Keempat pemuda tampak bekerja sama dengan kompak. Diselingi gurauan dari kedua adik Indira yang memang humoris, membuat suasana sangat mengasyikkan.
Setelah selesai mendekor ruangan, mereka duduk lesehan di karpet. Perbincangan seru kembali terjadi. Sementara itu, Ayah dan ibu Indira pergi menemui Ustad Jamil untuk memintanya memimpin acara syukuran besok.
" Bang Aris, tau ga kalo Mbak Dira hampir jadi tumbal pesugihan...?" tanya Adi.
__ADS_1
" Haah...?!" Aris nampak terkejut.
Lalu ceritapun kembali mengalir dari bibir Indira.

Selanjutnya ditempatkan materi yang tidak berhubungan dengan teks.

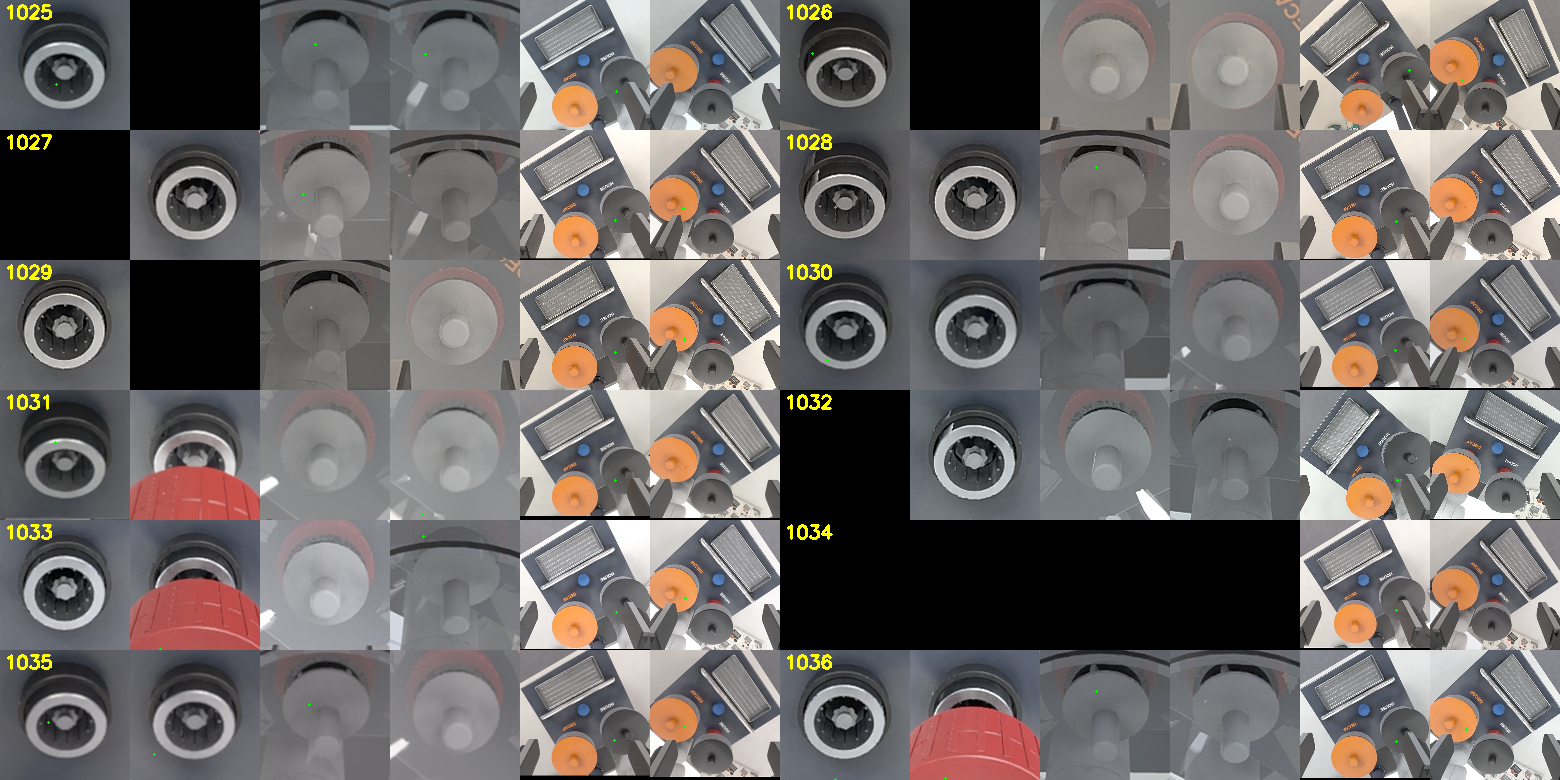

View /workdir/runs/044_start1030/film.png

Aris menatap Indira lekat, menahan gejolak perasaan yang campur aduk.
Sesekali diselingi cerita Ali yang sok tahu.
" Alhamdulillah Kamu selamat...," kata Aris sambil meraih tangan Indira dan menggenggamnya.
Jika tak ada orang lain disana mungkin Aris akan membawa Indira kedalam pelukannya.
" Ehm..., ehm...," kata Adi terbatuk-batuk bermaksud menyindir Aris dan Indira.
Keduanya tersadar dan langsung melepaskan tautan jari tangan mereka.
Karena merasa canggung, Amarpun perlahan menyingkir ke dalam diikuti Adi dan Ali.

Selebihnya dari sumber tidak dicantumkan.